Years in Japan shape KU forward Landen Lucas’ outlook

Landen Lucas, a 6-foot-10, 240-pound forward from Portland, Oregon, is one of seven scholarship freshmen on this year's KU team.

Like most up-and-coming high school basketball players, Landen Lucas spent the past few years dreaming of playing at a big-time college and, eventually, in the NBA.

However, long before visions of venues like Allen Fieldhouse filled his slumbering head, Lucas’ dreams actually played out in Japanese.

Lucas, one of six true freshmen on this year’s Kansas University men’s basketball roster, was born in Tokyo, lived the first three years of his life in the Land of the Rising Sun and, later, spent most of his sixth- and seventh-grade years mastering the first language he learned while living in Fukui, a city of more than 800,000 people southwest of Tokyo.

“There were definitely a lot of ups and downs,” said Lucas, a 6-foot-10, 235-pounder out of Portland’s Westview High School. “You have times where you’re just homesick or at school you don’t understand half of what they’re saying, but I eventually just had to adapt and get the hang of it. And what that helps me with is stuff like here. You start feeling homesick or something, well this is not even close to being in a different country. I’m only in a different state.”
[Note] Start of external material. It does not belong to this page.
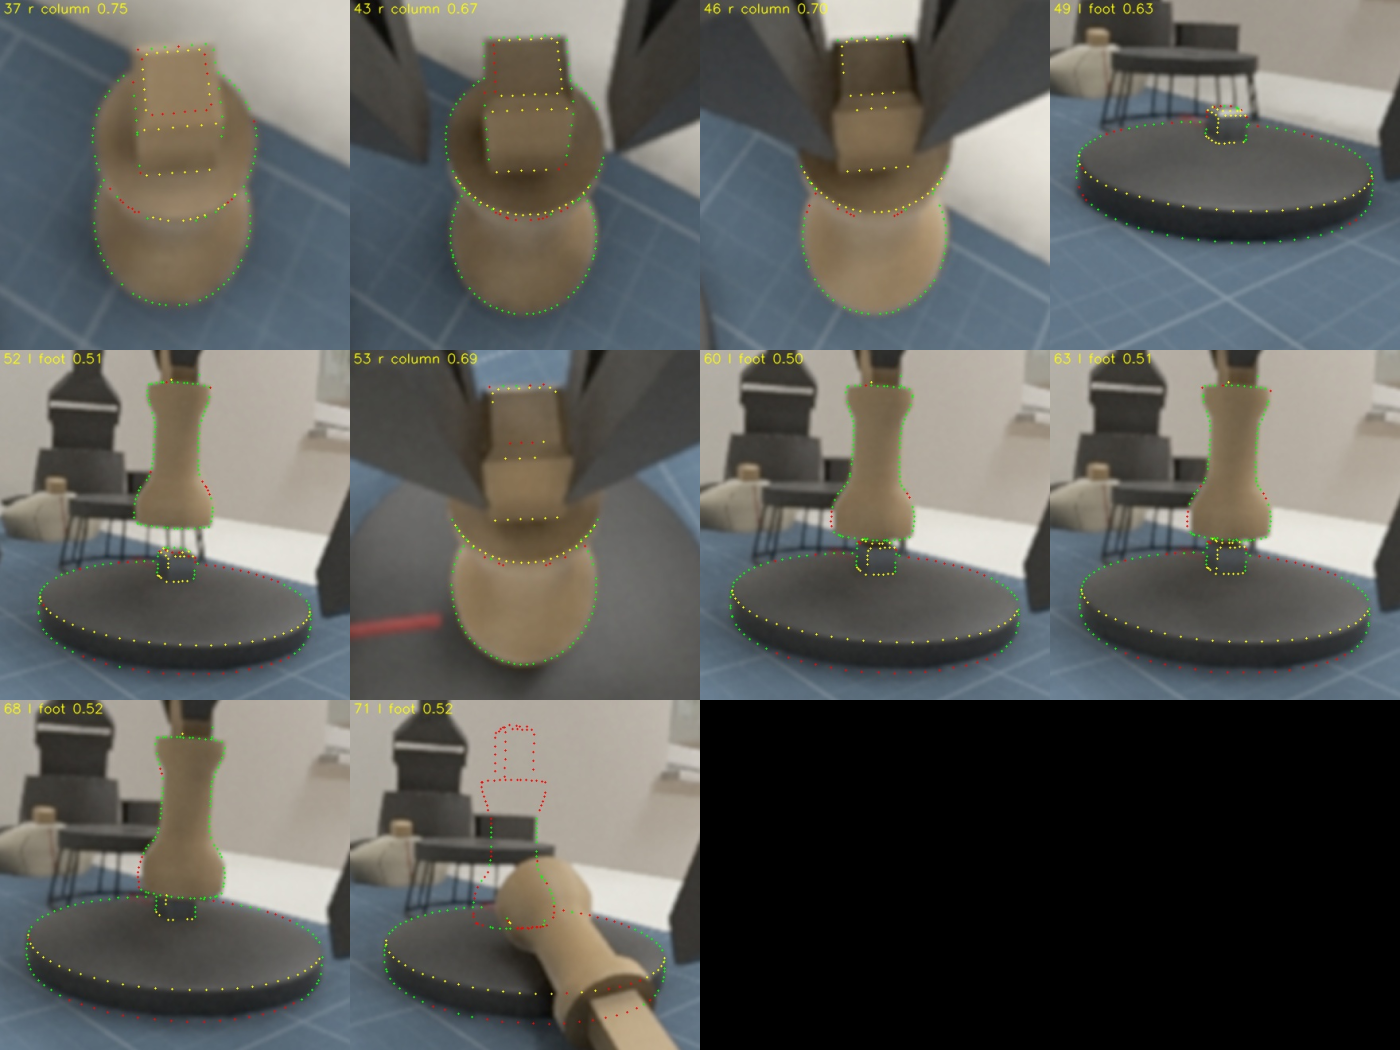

The idea of exposing Lucas to the country in which he was born belonged to Lucas’ mother, Shelly. Her flexible job and worldly perspective led to the idea that taking her son back to Japan would open opportunities unavailable to most boys growing up in America.

“It was a last-second decision, pretty much,” Lucas said. “We sold everything we owned and when we went over there we didn’t know how long we were gonna be there. She took me to some small town in southern Japan where they didn’t speak any English. She put me in school there and I had to become fully fluent.”

It worked so well that the young Lucas often spoke on his mother’s behalf during job interviews.

“I had to translate for her when we went over the second time,” he said. “That’s when I was really fluent. Any kind of translation she needed, I was there for her.”

Living on the other side of the world enabled Lucas to grow up at a different rate and in a different way than his American friends. But even half a world away, he still had basketball. The game was a little different over there, but not necessarily in a bad way.

“Whenever they commit to something, they commit to something 100 percent,” Lucas said. “We would have practices that sometimes would last all weekend long. We would have breakfast, lunch, dinner and sometimes sleep in the gym.”

Although the intense practice regimen was new to Lucas, the game itself was not that different. A pick and roll was still a pick and roll, a good jump shot was still a good jump shot and a guy who was willing to work the way Lucas was always found a place on any team.

That work ethic was something he picked up from his dad, Richard, who played basketball professionally in Japan and knew enough of the language, Lucas said, “to be in the huddle of the game, understand what they were saying and order something at McDonald’s.”

“I talk to my dad after every practice,” Lucas said. “He’s been through everything. Maybe not as high of a level, but he played at Oregon, he was a coach after that and he’s been through it all. He enjoyed doing the things people don’t enjoy doing. The great thing about that is, at every level, no matter what, you’re always going to find a spot for yourself if you play like that.”

Practices have taken on extra importance for Lucas this school year. As a red-shirt he won’t be playing in any games and will have four years of eligibility remaining starting next season. Even though he won’t have a direct impact on his team’s record this season, Lucas’ teammates already have been and continue to be impressed by his work ethic and drive.

“There’s always somebody who breaks down during Boot Camp, and everybody predicted it was gonna be him,” said sophomore point guard Naadir Tharpe. “But if you would’ve seen him at Boot Camp, you would’ve thought he could run with the guards. The shape he’s put himself in is just ridiculous.”

His teammates say Lucas’ best attributes stretch beyond basketball.

“He’s a real mature guy. You can tell he’s cultured,” said freshman guard Evan Manning, who admitted to pushing for Lucas to speak Japanese at random moments. “He hates it. It puts him on the spot.”

Added sophomore guard Christian Garrett: “I think I’ve heard him say a Japanese word or two, but I should ask him to say more. I have no idea what he was saying. He was just talking once about Japan and a word slipped in there.”

As the years have gone by and Lucas’ childhood memories of life in Japan — not to mention the language itself — have begun to fade, the 6-foot-10 power forward has leaned on his past experiences to handle anything life throws at him, be it at school, in his social life or on the basketball court.

“It helps with so much,” he said. “Just trying to adapt to situations. I’ve gone through so many life experiences.”

Lucas plans to incorporate Japanese into his class load at KU, perhaps even double-majoring so the first language he learned will continue to be a part of him forever.

“When I was younger, I used to dream in Japanese,” Lucas said. “Now that it’s totally the opposite, it’s fading away, but we’re trying to do our best to at least keep the communication part down because you never know where that could take you. It got me here.”